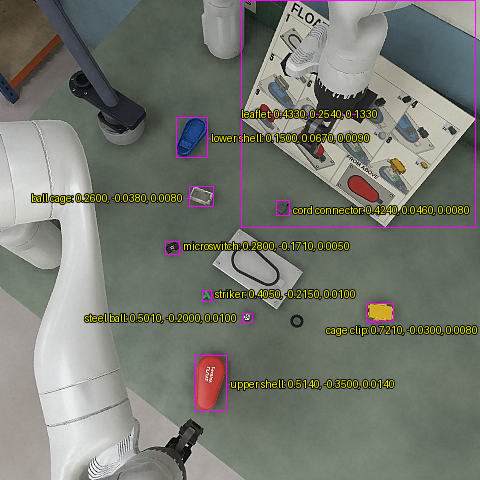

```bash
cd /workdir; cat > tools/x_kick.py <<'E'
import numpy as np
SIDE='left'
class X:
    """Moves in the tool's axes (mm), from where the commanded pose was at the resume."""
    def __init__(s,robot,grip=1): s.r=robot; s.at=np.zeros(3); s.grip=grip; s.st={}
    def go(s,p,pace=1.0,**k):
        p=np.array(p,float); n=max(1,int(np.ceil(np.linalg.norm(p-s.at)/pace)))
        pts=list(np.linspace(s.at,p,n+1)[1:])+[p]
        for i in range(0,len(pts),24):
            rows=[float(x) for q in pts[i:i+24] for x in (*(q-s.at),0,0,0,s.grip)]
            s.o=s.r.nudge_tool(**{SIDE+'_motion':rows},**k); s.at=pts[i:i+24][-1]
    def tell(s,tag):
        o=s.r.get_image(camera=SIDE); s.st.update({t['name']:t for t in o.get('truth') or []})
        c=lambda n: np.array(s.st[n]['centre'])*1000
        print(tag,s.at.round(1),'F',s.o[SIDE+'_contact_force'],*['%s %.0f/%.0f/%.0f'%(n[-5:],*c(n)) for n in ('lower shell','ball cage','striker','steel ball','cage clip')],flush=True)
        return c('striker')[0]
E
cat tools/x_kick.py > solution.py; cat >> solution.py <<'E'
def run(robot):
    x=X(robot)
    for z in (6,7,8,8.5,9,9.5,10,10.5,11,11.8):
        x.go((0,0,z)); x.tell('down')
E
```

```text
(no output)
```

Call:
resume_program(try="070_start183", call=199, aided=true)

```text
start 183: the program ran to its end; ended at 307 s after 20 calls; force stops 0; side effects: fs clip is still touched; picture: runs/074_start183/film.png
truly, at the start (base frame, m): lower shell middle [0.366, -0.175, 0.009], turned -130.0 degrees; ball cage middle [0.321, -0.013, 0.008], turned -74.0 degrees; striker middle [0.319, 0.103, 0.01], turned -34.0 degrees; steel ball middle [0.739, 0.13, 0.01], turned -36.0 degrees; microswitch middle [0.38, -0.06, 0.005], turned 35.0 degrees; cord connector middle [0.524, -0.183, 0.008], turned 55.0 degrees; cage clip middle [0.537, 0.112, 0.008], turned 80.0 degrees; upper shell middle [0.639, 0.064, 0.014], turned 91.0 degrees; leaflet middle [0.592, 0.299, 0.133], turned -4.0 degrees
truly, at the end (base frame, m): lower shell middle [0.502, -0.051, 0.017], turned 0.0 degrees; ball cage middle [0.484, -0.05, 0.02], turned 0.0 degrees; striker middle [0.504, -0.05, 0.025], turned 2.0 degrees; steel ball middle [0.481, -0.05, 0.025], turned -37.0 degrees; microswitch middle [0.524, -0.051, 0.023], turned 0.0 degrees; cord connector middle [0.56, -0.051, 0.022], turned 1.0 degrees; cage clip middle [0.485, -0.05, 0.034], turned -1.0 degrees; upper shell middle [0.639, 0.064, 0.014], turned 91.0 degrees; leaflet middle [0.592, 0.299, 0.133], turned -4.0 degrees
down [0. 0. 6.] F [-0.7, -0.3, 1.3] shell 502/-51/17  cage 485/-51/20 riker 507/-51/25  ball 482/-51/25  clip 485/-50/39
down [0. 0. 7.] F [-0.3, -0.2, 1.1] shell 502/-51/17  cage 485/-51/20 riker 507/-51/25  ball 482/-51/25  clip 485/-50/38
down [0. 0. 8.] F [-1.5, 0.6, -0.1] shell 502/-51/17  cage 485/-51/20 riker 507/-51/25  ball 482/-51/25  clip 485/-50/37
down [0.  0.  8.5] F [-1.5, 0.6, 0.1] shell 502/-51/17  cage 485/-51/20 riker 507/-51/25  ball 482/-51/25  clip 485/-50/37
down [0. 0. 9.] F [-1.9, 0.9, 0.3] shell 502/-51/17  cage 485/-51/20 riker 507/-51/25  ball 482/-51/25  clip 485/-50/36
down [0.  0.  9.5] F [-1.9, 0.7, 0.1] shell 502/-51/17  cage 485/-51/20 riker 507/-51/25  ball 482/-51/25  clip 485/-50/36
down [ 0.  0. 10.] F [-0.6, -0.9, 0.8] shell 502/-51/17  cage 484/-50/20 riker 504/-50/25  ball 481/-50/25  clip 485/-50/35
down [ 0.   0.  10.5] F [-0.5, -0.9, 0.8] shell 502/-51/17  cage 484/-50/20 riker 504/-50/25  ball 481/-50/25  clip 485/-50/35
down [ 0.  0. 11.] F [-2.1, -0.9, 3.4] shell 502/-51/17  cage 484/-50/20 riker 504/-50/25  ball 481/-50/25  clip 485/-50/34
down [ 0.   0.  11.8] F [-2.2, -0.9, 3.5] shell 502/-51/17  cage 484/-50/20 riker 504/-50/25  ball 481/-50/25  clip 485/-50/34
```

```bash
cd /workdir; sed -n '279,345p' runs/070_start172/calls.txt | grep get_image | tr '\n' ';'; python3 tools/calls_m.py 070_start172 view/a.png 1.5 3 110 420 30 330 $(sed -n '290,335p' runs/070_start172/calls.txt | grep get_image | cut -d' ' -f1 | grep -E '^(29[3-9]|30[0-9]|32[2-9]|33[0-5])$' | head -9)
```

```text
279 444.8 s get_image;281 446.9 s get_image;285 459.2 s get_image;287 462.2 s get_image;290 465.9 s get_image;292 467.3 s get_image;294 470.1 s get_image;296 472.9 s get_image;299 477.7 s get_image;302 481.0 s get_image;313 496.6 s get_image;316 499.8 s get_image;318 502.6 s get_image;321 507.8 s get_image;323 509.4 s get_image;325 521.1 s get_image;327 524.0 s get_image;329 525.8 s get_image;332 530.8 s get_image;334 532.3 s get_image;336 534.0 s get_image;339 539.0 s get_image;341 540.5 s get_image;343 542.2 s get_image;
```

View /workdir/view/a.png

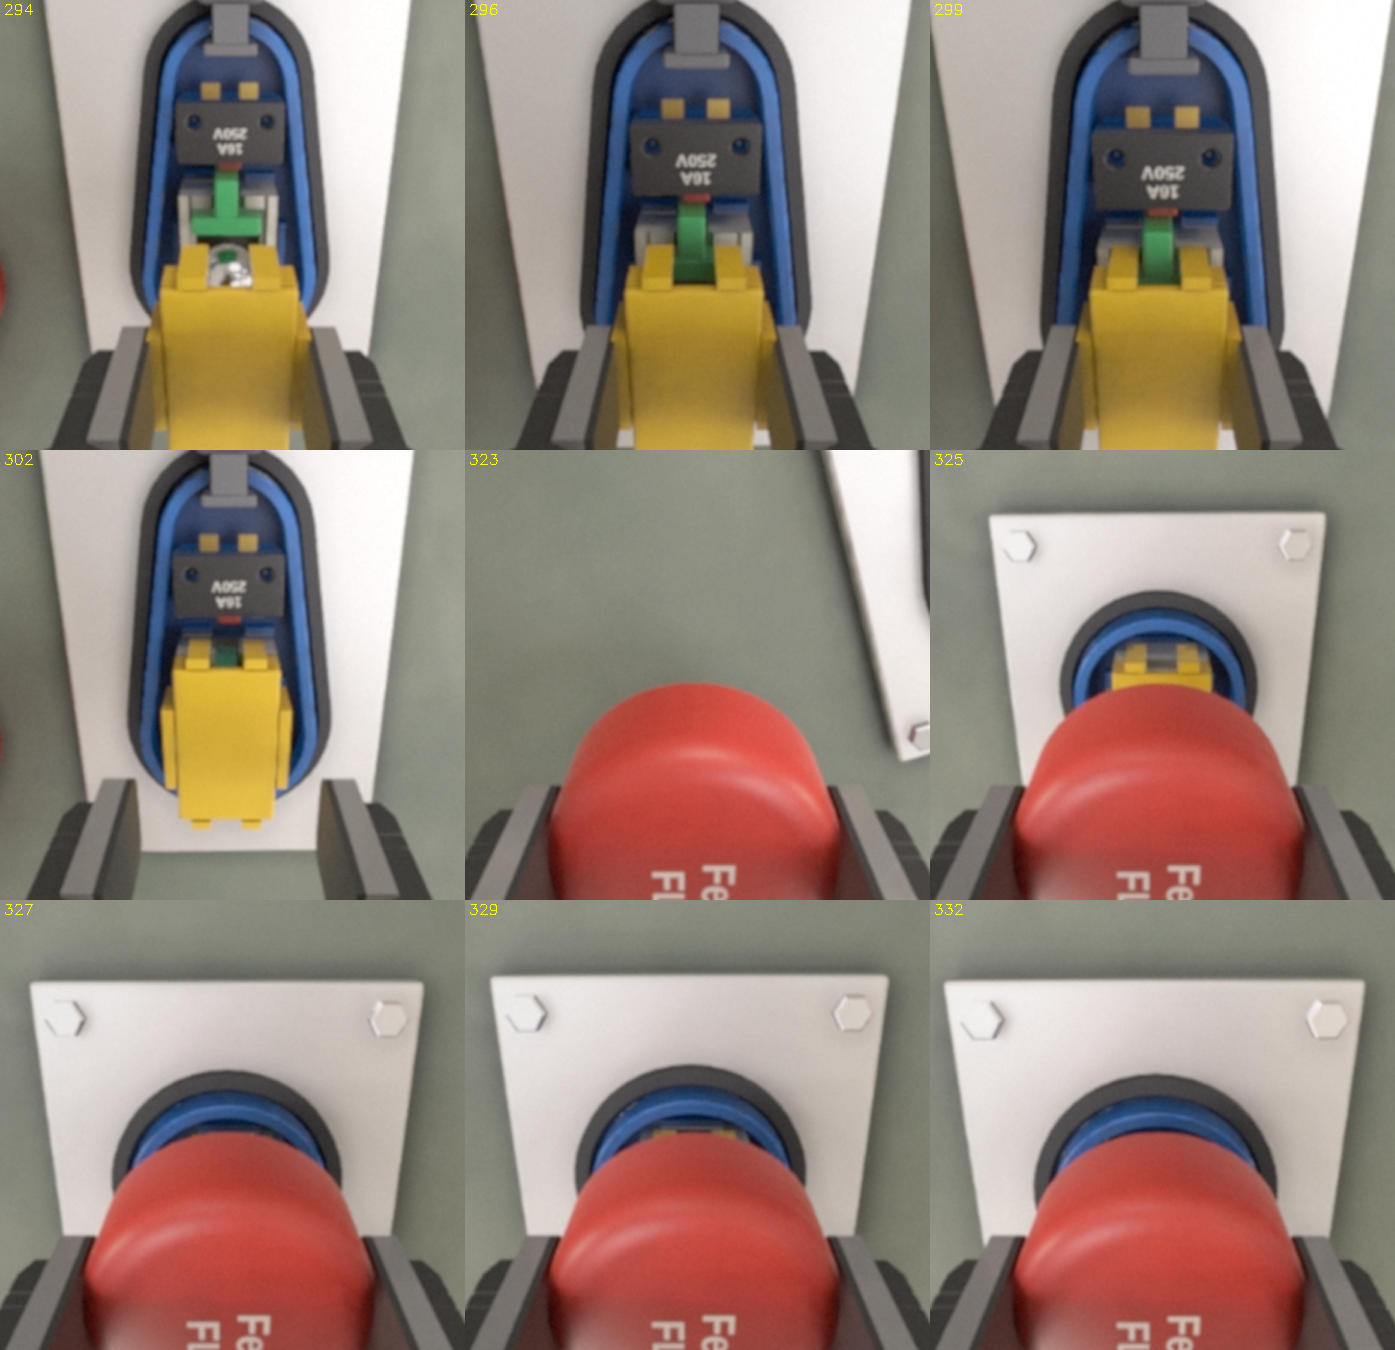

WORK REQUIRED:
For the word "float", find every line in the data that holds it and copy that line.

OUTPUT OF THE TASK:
        p=np.array(p,float); n=max(1,int(np.ceil(np.linalg.norm(p-s.at)/pace)))
            rows=[float(x) for q in pts[i:i+24] for x in (*(q-s.at),0,0,0,s.grip)]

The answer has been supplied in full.